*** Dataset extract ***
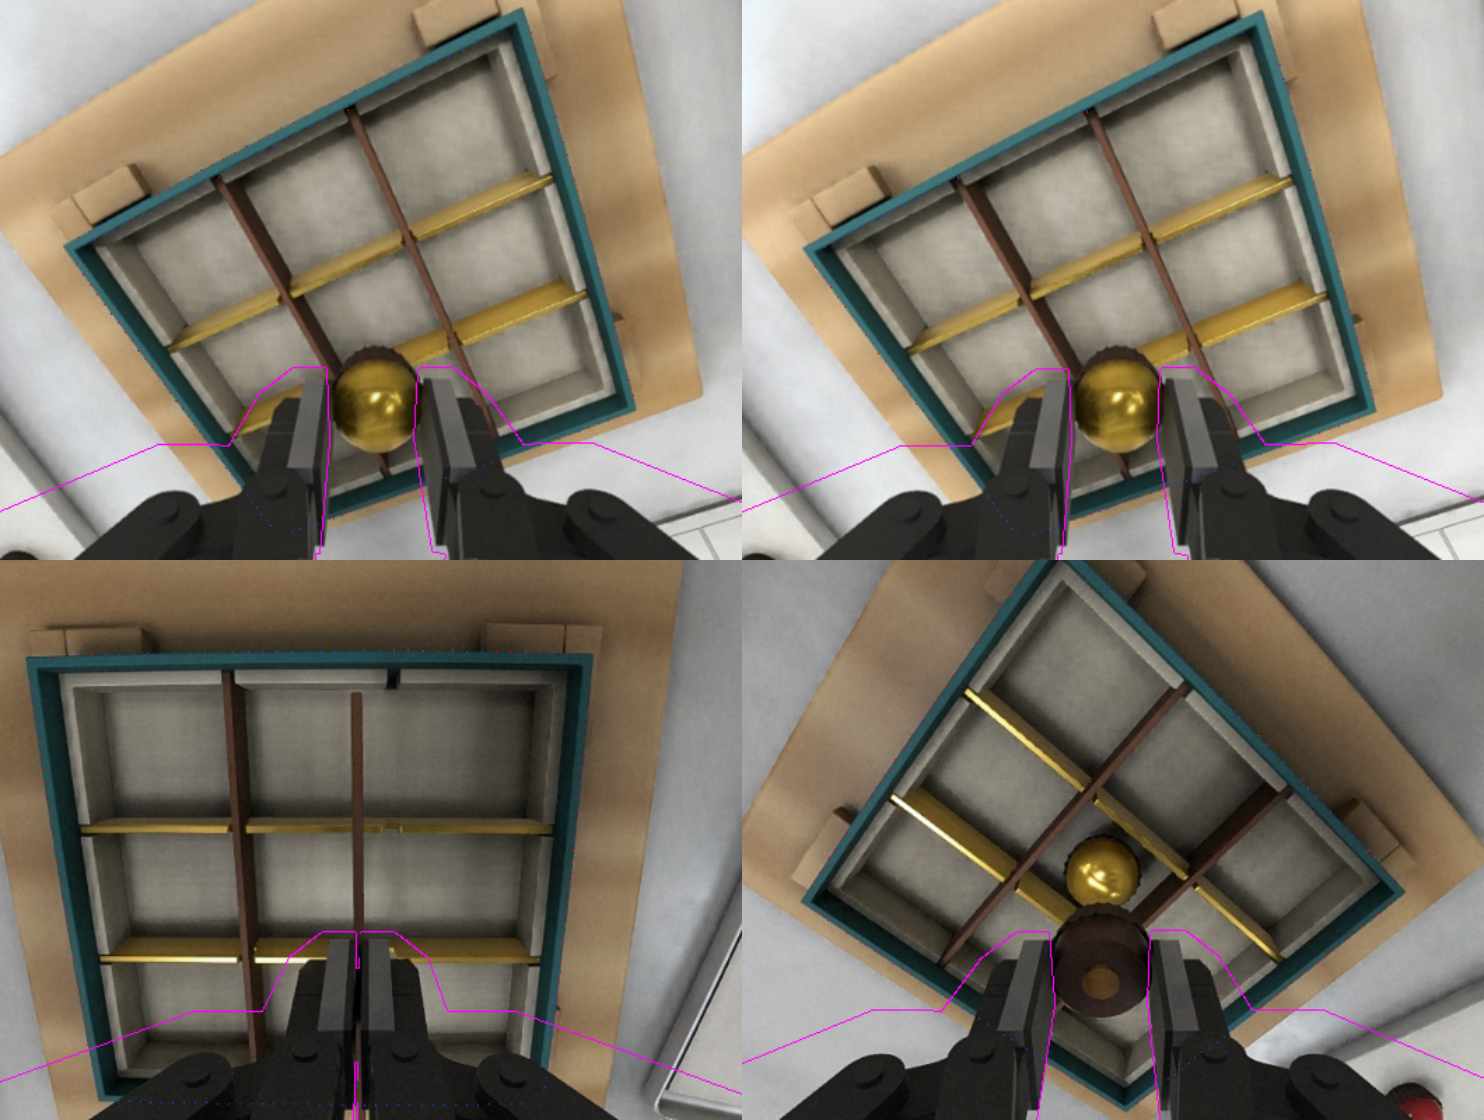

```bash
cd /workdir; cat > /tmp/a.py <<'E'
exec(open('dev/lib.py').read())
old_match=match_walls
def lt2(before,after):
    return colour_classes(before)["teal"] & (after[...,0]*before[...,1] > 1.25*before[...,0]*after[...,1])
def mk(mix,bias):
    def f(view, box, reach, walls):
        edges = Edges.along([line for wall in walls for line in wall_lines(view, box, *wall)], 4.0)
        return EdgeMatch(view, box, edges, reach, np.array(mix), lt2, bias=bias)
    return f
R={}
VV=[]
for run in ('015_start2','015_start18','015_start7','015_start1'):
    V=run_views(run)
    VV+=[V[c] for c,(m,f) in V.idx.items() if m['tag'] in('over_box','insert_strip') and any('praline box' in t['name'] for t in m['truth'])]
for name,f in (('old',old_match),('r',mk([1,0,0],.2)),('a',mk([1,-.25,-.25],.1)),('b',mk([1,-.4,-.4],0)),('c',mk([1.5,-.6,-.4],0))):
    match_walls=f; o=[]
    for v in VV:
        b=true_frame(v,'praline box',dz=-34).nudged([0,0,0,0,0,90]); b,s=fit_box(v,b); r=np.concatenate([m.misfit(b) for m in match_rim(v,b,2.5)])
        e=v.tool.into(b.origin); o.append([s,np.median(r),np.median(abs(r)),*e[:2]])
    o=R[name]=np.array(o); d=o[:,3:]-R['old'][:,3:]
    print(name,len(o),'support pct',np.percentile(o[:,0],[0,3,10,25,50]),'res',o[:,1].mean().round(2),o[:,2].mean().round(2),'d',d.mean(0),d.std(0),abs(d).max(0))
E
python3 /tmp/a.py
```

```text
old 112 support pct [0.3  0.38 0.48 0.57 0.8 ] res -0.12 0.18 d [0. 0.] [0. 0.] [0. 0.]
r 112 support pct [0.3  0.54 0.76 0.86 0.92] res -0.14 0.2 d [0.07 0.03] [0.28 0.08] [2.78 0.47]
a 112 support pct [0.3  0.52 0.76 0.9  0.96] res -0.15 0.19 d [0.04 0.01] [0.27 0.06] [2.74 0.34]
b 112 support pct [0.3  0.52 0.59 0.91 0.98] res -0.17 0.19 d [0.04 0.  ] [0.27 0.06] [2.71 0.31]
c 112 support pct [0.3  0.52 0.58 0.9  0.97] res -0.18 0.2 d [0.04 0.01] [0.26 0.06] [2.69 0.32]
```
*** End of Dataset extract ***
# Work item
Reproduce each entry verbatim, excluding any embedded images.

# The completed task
```bash
cd /workdir; cat > /tmp/a.py <<'E'
exec(open('dev/lib.py').read())
old_match=match_walls
def lt2(before,after):
    return colour_classes(before)["teal"] & (after[...,0]*before[...,1] > 1.25*before[...,0]*after[...,1])
def mk(mix,bias):
    def f(view, box, reach, walls):
        edges = Edges.along([line for wall in walls for line in wall_lines(view, box, *wall)], 4.0)
        return EdgeMatch(view, box, edges, reach, np.array(mix), lt2, bias=bias)
    return f
R={}
VV=[]
for run in ('015_start2','015_start18','015_start7','015_start1'):
    V=run_views(run)
    VV+=[V[c] for c,(m,f) in V.idx.items() if m['tag'] in('over_box','insert_strip') and any('praline box' in t['name'] for t in m['truth'])]
for name,f in (('old',old_match),('r',mk([1,0,0],.2)),('a',mk([1,-.25,-.25],.1)),('b',mk([1,-.4,-.4],0)),('c',mk([1.5,-.6,-.4],0))):
    match_walls=f; o=[]
    for v in VV:
        b=true_frame(v,'praline box',dz=-34).nudged([0,0,0,0,0,90]); b,s=fit_box(v,b); r=np.concatenate([m.misfit(b) for m in match_rim(v,b,2.5)])
        e=v.tool.into(b.origin); o.append([s,np.median(r),np.median(abs(r)),*e[:2]])
    o=R[name]=np.array(o); d=o[:,3:]-R['old'][:,3:]
    print(name,len(o),'support pct',np.percentile(o[:,0],[0,3,10,25,50]),'res',o[:,1].mean().round(2),o[:,2].mean().round(2),'d',d.mean(0),d.std(0),abs(d).max(0))
E
python3 /tmp/a.py
```

```text
old 112 support pct [0.3  0.38 0.48 0.57 0.8 ] res -0.12 0.18 d [0. 0.] [0. 0.] [0. 0.]
r 112 support pct [0.3  0.54 0.76 0.86 0.92] res -0.14 0.2 d [0.07 0.03] [0.28 0.08] [2.78 0.47]
a 112 support pct [0.3  0.52 0.76 0.9  0.96] res -0.15 0.19 d [0.04 0.01] [0.27 0.06] [2.74 0.34]
b 112 support pct [0.3  0.52 0.59 0.91 0.98] res -0.17 0.19 d [0.04 0.  ] [0.27 0.06] [2.71 0.31]
c 112 support pct [0.3  0.52 0.58 0.9  0.97] res -0.18 0.2 d [0.04 0.01] [0.26 0.06] [2.69 0.32]
```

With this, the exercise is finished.